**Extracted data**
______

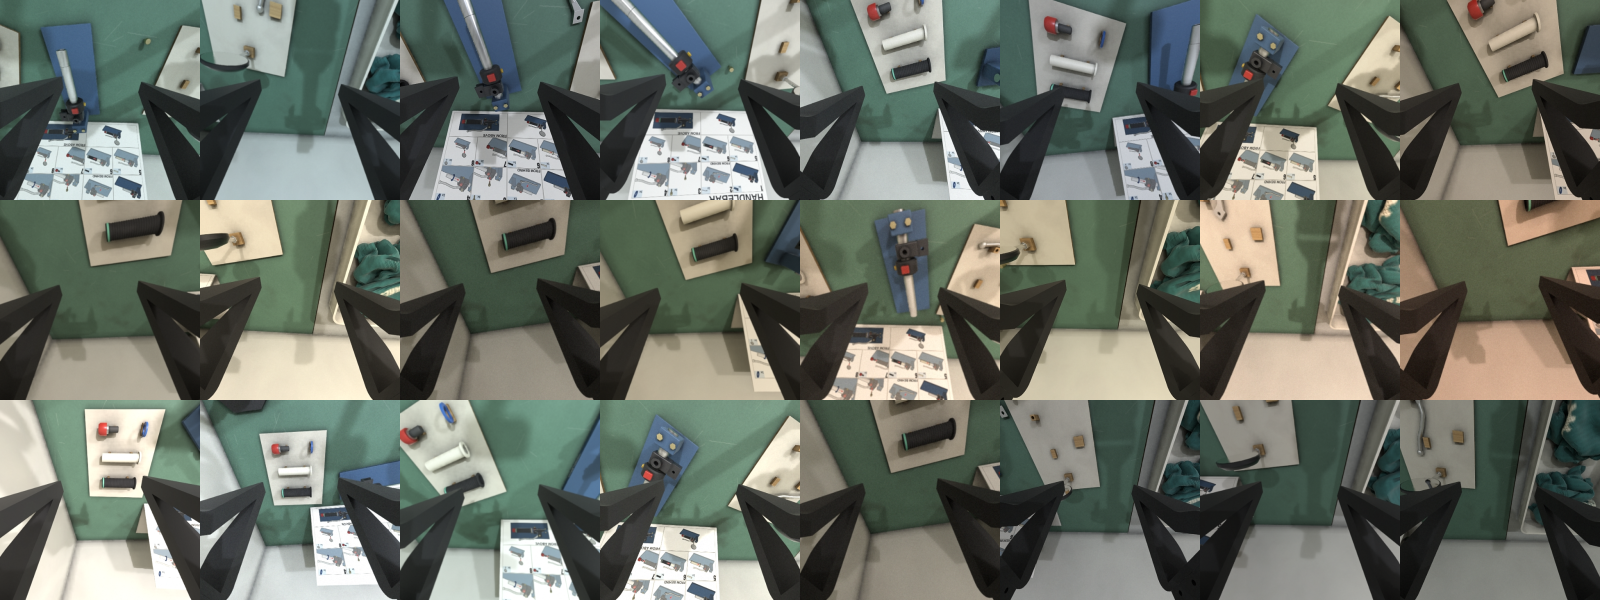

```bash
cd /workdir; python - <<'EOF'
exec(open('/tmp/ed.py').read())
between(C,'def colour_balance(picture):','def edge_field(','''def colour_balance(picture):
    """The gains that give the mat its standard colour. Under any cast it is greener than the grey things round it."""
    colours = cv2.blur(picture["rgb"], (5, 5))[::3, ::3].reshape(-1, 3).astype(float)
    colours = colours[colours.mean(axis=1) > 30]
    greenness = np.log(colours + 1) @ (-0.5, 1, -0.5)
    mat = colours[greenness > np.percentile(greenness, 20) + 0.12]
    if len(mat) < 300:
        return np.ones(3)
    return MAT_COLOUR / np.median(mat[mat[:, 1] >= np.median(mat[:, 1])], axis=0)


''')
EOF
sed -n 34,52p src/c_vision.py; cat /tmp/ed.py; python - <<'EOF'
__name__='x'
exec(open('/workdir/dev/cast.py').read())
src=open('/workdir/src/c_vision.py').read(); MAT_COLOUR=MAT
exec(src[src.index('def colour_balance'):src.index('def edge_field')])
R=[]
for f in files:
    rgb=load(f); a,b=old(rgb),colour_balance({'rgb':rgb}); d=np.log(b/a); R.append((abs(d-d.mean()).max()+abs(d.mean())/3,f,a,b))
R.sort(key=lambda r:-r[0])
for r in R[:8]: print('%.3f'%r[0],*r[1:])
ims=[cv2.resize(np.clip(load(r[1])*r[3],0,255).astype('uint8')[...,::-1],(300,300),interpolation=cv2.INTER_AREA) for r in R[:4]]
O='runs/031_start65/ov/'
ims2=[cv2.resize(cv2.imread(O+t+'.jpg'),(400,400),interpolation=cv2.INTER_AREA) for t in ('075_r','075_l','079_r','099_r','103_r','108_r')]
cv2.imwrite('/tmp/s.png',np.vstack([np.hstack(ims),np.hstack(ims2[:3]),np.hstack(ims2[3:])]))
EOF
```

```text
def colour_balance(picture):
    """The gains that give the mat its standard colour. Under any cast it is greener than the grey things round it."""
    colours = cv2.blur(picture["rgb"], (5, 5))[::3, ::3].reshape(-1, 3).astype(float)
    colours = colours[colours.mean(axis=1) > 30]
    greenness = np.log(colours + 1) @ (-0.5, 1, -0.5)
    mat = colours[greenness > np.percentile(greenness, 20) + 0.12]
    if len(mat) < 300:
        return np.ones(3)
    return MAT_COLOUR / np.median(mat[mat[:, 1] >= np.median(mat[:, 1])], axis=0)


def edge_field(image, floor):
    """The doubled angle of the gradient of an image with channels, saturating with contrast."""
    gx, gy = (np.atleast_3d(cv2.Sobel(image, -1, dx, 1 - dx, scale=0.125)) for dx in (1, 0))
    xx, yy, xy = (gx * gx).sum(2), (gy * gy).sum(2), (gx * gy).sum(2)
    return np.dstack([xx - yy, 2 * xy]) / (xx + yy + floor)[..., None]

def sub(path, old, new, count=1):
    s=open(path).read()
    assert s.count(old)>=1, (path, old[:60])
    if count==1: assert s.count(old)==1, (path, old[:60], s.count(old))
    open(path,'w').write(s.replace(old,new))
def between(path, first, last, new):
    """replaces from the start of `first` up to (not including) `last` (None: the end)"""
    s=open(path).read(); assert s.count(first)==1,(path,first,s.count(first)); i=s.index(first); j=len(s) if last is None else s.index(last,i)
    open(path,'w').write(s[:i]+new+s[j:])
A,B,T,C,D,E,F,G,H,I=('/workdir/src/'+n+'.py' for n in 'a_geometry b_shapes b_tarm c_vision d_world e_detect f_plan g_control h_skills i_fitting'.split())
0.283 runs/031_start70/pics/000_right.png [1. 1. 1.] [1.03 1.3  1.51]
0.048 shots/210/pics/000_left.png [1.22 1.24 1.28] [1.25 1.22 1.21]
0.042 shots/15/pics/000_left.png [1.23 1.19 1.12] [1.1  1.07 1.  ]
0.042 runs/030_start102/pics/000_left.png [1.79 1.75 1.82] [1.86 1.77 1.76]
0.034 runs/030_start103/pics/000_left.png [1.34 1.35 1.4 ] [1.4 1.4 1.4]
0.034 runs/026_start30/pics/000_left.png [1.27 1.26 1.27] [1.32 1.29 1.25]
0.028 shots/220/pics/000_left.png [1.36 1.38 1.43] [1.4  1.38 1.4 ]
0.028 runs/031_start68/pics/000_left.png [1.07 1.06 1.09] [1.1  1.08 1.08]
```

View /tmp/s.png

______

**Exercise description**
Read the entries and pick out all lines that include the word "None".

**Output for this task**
    return np.dstack([xx - yy, 2 * xy]) / (xx + yy + floor)[..., None]
    """replaces from the start of `first` up to (not including) `last` (None: the end)"""
    s=open(path).read(); assert s.count(first)==1,(path,first,s.count(first)); i=s.index(first); j=len(s) if last is None else s.index(last,i)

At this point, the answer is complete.